Primeiro domingo da quaresma

    Acabamos de iniciar um novo tempo litúrgico: a Quaresma. É um tempo privilegiado: são quarenta dias de preparação para a maior festa da cristandade: a Páscoa. Há uma série de símbolos novos neste tempo da Quaresma: a cor roxa dos paramentos; não é rezado o hino de louvor (O Glória); os cantos são próprios, propostos pela Campanha da Fraternidade, organizada pela Conferência Nacional dos Bispos do Brasil.

    A liturgia nos convida ao jejum(cf. Mt 4,2), não somente para cumprir uma lei, mas como forma de nos tornarmos solidários com as pessoas que passam fome, que não têm o alimento necessário para o sustento de seu corpo. É tempo de mortificação, de renúncia, de sacrifício, apesar deque esses termos, na atualidade sejam muito pouco usados. É tempo de conversão, de mudança de mentalidade e do coração.
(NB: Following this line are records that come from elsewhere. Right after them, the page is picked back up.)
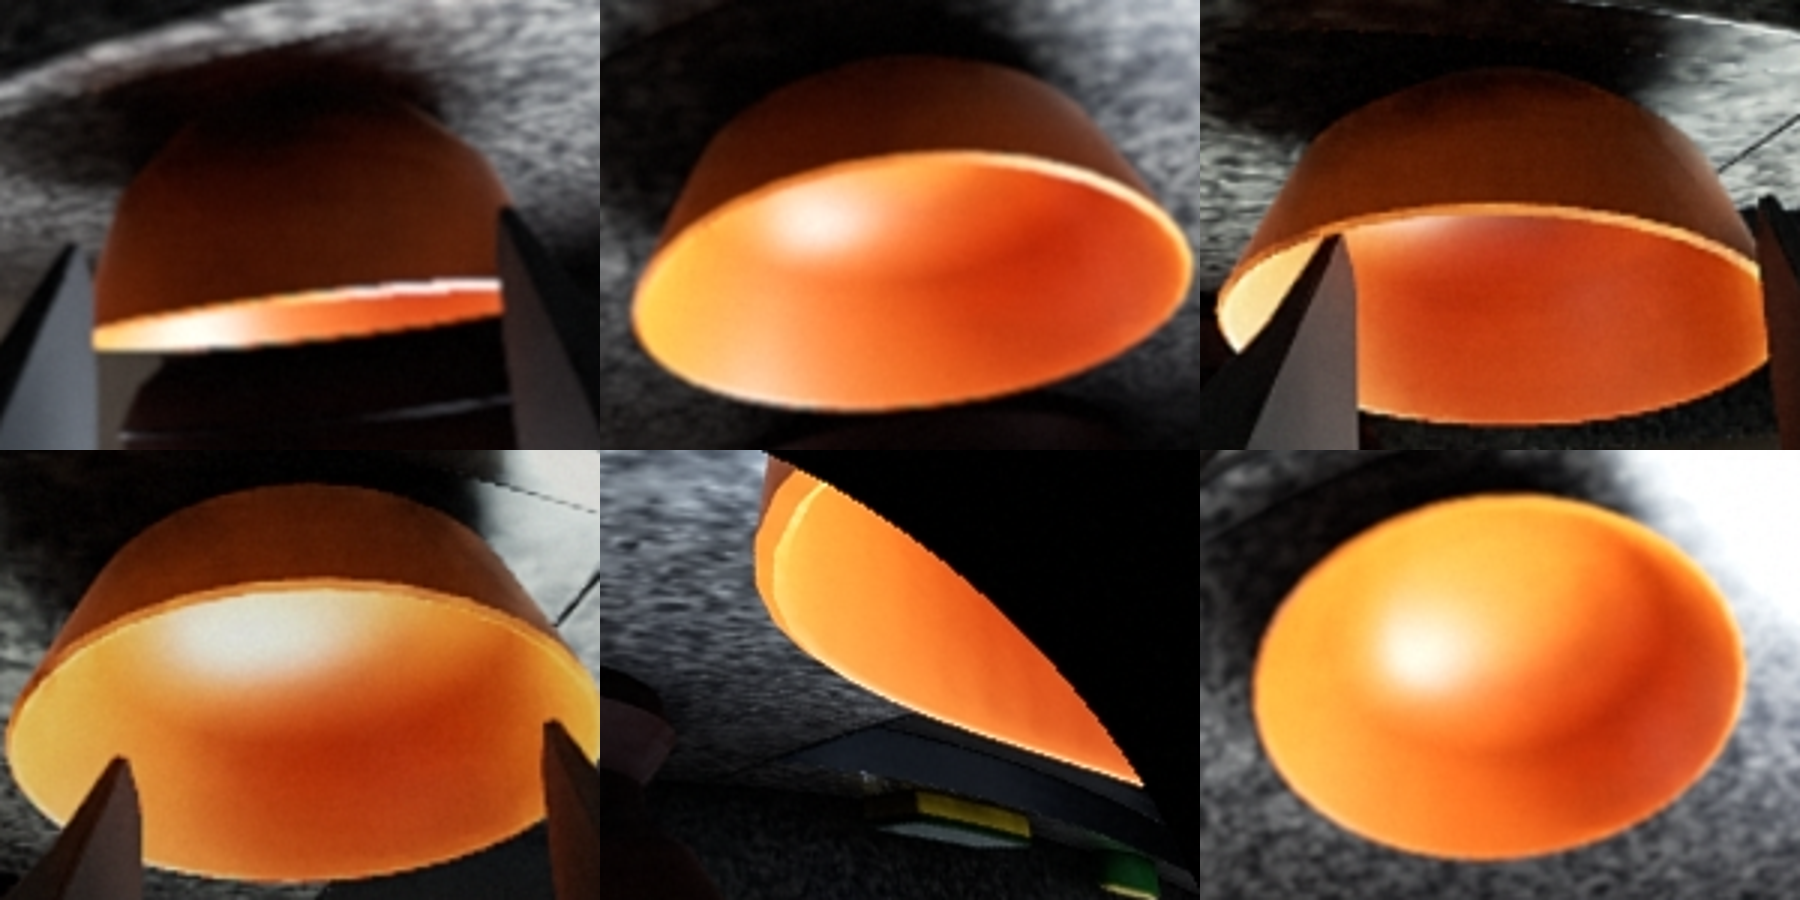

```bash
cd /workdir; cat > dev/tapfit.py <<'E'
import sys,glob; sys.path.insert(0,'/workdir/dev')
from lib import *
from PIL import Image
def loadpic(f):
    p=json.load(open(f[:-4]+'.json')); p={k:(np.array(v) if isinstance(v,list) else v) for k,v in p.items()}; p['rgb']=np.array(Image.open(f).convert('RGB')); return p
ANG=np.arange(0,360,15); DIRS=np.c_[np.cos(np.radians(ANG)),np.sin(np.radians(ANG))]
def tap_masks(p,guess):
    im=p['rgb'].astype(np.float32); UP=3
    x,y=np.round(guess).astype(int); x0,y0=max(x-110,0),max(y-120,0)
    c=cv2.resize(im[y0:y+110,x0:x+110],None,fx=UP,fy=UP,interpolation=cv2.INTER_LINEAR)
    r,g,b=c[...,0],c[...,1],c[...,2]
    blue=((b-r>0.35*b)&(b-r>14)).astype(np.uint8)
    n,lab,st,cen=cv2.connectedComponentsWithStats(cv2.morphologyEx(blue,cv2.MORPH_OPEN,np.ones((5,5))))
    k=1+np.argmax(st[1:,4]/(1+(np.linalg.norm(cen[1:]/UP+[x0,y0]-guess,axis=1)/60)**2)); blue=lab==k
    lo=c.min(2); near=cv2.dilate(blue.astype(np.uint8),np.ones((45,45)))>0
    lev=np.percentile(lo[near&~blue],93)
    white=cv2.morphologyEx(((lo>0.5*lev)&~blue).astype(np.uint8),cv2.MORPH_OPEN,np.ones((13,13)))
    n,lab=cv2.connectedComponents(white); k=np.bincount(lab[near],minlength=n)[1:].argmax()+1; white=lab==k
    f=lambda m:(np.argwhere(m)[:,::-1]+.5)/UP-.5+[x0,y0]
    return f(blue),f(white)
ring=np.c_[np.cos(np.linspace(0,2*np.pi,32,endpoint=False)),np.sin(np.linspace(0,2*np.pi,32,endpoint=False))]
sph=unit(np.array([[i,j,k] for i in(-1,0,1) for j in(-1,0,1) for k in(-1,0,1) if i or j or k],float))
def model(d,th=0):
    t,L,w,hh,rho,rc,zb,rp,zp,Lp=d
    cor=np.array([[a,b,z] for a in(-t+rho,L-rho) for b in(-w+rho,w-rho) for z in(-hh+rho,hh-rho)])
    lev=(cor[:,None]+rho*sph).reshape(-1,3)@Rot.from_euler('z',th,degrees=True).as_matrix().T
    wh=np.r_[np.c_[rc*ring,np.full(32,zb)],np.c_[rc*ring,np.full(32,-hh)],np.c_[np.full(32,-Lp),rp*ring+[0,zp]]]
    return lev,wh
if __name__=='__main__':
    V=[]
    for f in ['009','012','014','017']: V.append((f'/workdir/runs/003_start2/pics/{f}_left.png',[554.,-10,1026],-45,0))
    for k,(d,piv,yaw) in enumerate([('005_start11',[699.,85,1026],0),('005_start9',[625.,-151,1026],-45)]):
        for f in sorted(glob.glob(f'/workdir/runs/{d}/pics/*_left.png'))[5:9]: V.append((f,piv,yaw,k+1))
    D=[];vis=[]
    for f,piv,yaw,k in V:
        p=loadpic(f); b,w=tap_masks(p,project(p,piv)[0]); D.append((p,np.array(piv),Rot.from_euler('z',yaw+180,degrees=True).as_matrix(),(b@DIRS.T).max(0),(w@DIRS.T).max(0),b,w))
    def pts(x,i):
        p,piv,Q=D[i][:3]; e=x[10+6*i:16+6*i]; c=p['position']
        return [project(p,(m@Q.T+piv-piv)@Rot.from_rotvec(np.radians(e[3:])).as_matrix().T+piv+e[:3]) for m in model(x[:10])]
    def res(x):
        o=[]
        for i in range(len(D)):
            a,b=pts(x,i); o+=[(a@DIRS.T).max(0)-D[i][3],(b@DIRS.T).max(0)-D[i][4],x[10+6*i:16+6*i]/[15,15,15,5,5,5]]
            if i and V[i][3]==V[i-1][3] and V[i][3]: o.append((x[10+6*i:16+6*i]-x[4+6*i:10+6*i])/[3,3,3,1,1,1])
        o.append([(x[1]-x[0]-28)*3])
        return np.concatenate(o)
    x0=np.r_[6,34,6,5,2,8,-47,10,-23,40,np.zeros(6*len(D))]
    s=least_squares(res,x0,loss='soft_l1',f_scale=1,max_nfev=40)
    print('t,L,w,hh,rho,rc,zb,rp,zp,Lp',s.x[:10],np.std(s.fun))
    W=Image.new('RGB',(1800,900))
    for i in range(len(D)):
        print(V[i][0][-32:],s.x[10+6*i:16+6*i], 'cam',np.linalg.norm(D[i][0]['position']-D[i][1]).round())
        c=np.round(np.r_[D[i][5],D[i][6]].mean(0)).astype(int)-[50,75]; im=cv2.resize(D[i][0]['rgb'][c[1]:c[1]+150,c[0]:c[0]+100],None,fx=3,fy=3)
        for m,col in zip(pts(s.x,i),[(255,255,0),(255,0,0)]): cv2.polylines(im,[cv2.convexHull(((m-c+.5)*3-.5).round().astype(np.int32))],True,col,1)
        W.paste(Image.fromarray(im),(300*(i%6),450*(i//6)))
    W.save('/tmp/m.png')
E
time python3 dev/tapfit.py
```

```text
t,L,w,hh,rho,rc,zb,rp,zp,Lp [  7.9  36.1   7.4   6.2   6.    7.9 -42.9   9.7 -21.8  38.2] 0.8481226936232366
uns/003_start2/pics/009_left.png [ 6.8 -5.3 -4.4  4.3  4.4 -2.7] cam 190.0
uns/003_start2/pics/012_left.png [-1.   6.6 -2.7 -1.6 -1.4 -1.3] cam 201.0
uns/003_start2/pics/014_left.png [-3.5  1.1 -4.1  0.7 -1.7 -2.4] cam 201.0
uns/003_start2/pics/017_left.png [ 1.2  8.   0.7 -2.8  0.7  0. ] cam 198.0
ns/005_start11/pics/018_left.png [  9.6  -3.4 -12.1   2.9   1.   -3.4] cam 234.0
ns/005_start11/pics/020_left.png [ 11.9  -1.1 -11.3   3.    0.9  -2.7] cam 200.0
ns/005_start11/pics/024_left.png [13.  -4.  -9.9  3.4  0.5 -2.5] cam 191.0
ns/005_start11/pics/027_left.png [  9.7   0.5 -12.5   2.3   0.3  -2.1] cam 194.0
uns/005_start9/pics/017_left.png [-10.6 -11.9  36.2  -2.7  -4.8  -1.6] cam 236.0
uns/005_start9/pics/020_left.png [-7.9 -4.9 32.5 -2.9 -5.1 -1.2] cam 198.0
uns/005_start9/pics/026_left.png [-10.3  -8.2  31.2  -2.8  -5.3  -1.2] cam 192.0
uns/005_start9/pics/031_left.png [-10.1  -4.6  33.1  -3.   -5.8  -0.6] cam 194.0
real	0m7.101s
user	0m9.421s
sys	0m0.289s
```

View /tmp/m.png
    A cada ano, a CNBB nos apresenta um tema bem presente na vivência do povo brasileiro para que meditemos, reflitamos e nos coloquemos em ação para realizar os objetivos da campanha.

    A narrativa do Evangelho deste domingo(cf. Mt 4,1-11) apresenta Jesus sob a imagem do novo Adão, porque vence o orgulho que pôs a humanidade contra Deus. Ele é o novo Israel, pois vence as tentações a que Israel sucumbira no deserto. Ele é o novo Moisés, porque supera as tentações de Moisés para ser o fundador e o guia do novo povo de Deus, a Igreja, que somos todos nós.
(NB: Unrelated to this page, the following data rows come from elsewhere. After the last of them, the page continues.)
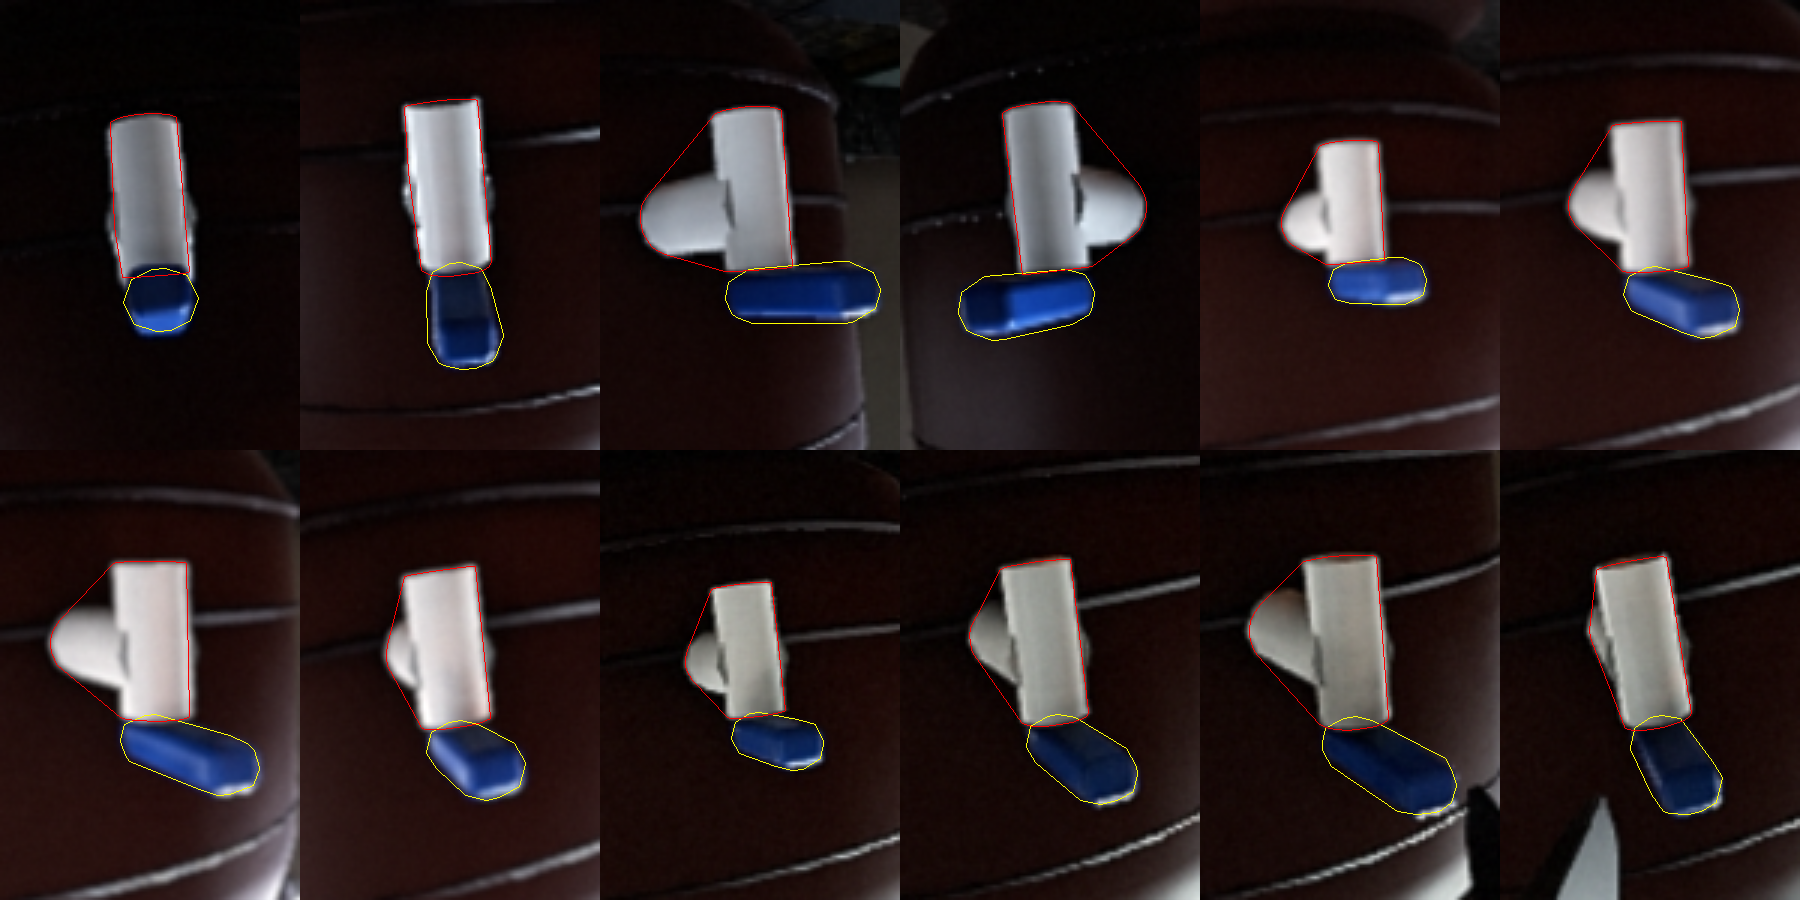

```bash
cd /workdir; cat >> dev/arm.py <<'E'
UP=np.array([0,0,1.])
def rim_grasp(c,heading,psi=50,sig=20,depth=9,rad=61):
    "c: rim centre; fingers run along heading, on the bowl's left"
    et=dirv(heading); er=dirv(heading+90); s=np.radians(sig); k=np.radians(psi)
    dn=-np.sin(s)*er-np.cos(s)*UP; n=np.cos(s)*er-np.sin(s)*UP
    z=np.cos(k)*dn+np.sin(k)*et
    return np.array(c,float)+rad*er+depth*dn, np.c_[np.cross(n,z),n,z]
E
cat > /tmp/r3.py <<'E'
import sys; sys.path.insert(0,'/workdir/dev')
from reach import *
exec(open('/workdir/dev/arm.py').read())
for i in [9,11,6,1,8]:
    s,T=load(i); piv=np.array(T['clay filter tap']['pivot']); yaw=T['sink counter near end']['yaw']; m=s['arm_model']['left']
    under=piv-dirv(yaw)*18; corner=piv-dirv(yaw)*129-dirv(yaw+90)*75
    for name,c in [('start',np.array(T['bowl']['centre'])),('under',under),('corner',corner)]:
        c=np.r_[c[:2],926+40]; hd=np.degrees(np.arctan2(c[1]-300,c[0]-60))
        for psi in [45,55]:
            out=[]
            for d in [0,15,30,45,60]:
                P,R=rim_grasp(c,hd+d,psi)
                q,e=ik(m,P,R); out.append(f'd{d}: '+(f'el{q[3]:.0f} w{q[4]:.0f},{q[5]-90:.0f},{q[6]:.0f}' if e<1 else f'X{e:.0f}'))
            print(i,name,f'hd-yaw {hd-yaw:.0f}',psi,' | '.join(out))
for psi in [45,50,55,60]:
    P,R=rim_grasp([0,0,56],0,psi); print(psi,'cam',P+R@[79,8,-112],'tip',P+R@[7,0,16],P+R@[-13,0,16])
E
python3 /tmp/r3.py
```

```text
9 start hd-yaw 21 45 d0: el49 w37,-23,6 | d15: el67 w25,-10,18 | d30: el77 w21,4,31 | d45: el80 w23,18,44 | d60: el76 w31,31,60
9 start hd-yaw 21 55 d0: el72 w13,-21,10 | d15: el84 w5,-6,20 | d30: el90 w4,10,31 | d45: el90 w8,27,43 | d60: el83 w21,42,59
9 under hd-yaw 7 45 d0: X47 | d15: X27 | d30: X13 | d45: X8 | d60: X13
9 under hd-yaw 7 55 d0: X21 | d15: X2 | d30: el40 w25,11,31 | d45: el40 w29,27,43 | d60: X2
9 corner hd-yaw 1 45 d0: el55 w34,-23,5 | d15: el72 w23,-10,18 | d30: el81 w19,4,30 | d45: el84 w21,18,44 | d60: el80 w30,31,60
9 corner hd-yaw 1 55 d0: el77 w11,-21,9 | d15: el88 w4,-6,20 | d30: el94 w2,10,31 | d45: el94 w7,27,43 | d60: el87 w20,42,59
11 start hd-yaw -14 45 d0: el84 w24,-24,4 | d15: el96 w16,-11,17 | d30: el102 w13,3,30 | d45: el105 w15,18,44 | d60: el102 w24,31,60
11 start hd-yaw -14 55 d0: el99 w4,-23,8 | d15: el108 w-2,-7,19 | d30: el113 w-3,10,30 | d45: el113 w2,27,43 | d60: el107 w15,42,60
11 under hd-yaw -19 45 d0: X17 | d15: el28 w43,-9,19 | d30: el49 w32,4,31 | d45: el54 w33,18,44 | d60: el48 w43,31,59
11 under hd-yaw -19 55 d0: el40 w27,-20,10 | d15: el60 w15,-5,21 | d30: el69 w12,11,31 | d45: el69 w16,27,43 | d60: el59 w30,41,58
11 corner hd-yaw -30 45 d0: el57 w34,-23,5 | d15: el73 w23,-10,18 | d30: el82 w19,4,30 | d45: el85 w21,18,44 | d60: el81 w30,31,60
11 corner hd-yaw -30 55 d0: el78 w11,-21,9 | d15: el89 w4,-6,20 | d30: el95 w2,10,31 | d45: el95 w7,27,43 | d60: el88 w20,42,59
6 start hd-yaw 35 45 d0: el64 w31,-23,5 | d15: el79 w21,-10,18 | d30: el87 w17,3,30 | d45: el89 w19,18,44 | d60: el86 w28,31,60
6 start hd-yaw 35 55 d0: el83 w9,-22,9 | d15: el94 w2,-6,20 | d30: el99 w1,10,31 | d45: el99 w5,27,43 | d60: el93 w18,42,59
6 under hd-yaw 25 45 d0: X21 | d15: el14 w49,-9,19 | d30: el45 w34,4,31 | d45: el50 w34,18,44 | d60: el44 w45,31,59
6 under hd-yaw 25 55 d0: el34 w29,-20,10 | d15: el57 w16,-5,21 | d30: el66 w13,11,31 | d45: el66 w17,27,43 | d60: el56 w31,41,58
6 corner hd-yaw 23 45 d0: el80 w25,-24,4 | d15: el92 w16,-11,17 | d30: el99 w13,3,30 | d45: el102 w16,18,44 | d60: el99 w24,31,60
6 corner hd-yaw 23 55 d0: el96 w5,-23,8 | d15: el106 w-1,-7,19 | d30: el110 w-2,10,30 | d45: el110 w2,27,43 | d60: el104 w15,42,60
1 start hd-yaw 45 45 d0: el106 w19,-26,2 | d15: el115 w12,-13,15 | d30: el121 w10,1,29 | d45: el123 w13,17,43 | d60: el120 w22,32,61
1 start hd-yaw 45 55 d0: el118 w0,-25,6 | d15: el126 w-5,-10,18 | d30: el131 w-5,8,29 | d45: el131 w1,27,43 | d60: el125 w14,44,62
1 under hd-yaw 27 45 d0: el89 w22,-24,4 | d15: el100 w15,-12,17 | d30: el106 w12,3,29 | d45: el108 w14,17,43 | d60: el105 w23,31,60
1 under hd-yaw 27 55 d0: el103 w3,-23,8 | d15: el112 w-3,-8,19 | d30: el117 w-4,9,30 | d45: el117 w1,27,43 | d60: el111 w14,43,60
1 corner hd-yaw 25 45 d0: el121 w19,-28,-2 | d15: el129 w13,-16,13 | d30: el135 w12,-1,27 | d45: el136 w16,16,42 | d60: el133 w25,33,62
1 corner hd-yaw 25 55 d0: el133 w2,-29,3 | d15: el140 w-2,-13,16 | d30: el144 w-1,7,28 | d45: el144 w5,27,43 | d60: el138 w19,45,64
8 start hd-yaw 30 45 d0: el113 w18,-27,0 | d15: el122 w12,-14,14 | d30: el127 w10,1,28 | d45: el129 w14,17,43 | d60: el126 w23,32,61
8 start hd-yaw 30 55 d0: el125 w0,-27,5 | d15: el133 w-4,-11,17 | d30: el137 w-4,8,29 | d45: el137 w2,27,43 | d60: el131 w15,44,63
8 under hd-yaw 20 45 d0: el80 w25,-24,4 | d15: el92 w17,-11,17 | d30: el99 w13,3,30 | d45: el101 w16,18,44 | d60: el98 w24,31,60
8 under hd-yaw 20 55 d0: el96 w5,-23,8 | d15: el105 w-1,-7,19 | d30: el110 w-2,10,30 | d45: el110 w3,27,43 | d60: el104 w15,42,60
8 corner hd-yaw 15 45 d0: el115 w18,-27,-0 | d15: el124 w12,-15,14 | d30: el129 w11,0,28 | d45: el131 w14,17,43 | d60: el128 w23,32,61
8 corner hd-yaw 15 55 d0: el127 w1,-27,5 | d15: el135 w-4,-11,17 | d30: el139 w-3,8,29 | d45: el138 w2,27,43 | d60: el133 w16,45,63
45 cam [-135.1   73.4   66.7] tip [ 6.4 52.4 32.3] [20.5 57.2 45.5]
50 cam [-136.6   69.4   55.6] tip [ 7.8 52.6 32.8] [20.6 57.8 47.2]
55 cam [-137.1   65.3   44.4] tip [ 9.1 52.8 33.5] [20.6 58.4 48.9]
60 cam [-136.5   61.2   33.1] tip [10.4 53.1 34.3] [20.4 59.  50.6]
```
    O deserto das tentações é um resumo da experiência de Jesus durante todo o seu ministério. A narrativa tem o objetivo de mostrar o sentido dessas tentações.

    Todos nós temos grandes e pequenas tentações. Se somos fiéis, afastando-nos das situações menores que possam nos levar ao pecado, seremos fiéis também em fugir das grandes tentações. Que fiquemos atentos e que vivamos intensamente este tempo de mudança.